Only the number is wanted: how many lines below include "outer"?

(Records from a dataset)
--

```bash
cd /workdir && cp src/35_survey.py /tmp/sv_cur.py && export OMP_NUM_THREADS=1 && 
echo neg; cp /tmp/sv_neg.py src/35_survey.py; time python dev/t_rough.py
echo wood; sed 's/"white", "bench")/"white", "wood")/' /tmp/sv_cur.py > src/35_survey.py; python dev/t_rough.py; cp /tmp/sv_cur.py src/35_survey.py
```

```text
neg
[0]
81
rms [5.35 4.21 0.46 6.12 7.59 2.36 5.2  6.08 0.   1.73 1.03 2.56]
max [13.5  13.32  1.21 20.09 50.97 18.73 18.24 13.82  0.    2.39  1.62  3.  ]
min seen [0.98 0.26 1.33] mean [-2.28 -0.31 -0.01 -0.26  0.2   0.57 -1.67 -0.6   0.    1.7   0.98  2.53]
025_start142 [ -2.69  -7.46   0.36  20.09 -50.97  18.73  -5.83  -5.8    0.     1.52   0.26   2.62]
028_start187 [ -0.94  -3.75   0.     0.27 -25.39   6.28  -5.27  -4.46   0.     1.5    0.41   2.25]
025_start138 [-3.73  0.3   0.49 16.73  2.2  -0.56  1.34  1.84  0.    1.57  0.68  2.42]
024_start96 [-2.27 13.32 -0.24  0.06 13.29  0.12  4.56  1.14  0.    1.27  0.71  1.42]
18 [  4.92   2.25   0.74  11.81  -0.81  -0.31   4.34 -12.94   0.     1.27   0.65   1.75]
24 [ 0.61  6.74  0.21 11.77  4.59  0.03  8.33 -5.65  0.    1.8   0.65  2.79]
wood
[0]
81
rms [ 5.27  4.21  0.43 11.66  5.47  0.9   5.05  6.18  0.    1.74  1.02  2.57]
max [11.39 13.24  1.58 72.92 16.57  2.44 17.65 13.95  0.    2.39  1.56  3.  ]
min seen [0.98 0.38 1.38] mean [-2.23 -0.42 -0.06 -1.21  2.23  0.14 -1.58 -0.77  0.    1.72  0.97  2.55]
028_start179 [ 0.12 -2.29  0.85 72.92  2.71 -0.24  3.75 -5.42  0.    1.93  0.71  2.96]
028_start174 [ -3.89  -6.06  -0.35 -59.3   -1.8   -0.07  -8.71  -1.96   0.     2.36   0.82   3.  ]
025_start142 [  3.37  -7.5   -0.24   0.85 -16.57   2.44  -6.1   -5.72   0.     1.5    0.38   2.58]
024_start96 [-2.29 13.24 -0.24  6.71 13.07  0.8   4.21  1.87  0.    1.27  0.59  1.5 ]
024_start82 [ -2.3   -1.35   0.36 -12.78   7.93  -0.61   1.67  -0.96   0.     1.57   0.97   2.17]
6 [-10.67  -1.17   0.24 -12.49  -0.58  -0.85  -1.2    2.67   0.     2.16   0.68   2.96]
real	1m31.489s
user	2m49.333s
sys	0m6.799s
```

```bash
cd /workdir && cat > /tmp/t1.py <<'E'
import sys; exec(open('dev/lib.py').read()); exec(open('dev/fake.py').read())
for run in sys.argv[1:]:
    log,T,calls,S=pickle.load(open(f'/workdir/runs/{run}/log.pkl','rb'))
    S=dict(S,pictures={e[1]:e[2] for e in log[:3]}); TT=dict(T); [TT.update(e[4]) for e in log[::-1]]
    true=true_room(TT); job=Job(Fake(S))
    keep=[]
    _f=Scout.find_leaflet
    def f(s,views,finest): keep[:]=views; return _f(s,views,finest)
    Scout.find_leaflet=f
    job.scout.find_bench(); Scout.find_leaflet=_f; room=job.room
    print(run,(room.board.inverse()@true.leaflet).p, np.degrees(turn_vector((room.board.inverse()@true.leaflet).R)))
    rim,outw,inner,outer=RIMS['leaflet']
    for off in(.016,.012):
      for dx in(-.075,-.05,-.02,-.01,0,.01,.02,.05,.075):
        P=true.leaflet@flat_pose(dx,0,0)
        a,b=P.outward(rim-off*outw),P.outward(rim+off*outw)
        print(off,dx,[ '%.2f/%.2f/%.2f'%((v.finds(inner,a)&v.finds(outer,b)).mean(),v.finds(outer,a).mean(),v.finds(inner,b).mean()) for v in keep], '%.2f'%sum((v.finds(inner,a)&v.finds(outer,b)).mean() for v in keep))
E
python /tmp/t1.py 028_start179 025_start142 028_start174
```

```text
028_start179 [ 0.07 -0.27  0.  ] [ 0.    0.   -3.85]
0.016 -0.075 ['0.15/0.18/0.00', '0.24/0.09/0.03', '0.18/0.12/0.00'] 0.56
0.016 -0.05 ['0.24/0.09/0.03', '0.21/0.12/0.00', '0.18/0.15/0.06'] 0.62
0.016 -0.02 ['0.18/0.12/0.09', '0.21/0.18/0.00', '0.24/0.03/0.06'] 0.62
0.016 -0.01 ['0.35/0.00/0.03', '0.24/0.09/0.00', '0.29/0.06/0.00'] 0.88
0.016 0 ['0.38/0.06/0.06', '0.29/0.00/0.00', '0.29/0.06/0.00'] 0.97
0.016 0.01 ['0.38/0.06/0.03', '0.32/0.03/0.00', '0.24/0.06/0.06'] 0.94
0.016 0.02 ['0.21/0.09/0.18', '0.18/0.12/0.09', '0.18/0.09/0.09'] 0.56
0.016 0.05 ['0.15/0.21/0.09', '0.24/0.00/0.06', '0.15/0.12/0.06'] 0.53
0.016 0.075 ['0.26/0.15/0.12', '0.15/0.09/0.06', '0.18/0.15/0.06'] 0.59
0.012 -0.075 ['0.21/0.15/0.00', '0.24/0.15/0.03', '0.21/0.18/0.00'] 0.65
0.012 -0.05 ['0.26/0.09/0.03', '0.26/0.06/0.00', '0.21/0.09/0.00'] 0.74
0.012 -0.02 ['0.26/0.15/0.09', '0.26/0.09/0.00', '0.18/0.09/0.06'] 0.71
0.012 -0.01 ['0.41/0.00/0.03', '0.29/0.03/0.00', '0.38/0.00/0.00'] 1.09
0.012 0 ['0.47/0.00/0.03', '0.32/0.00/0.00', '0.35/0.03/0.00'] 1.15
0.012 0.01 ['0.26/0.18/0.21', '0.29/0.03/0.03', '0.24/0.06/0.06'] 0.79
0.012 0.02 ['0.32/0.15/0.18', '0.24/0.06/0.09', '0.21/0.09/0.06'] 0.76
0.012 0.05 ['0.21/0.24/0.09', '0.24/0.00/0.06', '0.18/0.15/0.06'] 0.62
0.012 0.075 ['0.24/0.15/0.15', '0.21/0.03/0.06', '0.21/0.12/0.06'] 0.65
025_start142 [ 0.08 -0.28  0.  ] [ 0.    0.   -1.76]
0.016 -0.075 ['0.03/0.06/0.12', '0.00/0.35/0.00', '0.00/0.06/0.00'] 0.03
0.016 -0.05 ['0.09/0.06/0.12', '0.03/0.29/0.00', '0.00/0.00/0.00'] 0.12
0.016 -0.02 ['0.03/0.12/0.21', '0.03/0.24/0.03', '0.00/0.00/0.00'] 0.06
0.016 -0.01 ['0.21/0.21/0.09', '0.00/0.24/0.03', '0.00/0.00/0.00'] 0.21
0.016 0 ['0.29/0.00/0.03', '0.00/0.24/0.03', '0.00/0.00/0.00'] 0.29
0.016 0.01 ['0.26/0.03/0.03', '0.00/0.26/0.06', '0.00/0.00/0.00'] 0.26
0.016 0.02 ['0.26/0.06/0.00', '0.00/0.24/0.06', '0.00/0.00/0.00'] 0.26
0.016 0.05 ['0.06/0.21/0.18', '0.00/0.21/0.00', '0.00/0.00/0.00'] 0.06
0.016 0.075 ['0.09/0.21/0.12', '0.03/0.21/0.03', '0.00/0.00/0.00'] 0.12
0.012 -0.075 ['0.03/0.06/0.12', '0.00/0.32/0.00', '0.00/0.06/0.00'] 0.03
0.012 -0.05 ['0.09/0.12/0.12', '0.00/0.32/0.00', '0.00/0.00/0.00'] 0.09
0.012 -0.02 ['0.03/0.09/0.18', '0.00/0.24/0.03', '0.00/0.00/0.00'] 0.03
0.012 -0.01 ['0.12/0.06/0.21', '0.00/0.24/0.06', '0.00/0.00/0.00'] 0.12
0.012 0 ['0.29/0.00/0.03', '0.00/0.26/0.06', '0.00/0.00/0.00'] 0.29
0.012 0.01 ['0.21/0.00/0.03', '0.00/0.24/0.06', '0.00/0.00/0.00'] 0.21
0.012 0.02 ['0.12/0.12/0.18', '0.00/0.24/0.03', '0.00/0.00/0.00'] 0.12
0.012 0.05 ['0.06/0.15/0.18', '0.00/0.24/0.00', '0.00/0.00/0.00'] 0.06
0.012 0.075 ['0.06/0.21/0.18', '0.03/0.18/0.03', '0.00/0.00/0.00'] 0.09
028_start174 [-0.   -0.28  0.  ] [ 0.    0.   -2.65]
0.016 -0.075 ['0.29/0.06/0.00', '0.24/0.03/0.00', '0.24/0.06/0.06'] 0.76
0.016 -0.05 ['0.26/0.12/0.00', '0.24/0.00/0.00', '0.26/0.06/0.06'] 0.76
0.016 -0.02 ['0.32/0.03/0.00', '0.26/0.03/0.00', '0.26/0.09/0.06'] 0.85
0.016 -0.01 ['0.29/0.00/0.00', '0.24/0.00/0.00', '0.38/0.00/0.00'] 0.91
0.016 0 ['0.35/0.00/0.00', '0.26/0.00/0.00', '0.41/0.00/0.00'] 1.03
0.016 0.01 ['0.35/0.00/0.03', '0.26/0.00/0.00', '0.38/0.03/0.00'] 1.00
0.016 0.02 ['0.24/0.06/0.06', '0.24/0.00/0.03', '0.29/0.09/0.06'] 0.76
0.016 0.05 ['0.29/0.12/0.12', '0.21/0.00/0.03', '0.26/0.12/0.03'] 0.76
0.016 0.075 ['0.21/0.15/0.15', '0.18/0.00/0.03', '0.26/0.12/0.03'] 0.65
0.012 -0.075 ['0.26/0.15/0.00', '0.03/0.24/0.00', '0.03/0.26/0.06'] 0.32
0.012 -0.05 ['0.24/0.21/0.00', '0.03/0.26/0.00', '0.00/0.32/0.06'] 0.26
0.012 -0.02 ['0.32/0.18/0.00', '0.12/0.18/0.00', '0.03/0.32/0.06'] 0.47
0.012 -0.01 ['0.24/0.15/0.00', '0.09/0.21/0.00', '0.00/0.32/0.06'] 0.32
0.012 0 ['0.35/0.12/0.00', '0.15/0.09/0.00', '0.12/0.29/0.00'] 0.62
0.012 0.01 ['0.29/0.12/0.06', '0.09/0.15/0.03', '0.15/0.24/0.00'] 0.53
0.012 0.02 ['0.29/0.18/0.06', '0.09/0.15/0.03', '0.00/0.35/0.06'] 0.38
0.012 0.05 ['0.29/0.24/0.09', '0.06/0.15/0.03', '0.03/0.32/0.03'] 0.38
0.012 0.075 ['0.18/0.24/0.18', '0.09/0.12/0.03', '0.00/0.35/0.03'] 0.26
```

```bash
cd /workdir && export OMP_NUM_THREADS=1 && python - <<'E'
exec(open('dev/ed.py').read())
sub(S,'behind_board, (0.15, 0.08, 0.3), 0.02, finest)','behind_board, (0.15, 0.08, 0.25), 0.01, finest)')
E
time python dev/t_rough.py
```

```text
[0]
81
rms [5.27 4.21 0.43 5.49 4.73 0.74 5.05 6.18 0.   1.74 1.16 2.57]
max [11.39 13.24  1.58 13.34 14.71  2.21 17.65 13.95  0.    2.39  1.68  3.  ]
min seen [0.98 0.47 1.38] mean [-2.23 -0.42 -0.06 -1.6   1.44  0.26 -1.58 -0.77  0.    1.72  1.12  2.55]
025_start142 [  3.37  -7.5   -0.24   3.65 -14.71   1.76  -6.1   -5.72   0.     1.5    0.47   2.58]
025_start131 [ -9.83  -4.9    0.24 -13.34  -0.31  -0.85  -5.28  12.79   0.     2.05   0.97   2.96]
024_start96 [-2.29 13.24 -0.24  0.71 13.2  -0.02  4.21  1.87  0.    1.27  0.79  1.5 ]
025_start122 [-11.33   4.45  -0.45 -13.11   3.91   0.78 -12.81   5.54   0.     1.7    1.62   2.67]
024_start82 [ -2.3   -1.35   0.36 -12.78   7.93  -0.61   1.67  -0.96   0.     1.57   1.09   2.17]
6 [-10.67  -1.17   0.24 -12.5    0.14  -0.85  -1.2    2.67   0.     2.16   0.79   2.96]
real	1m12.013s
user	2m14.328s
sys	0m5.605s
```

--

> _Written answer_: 2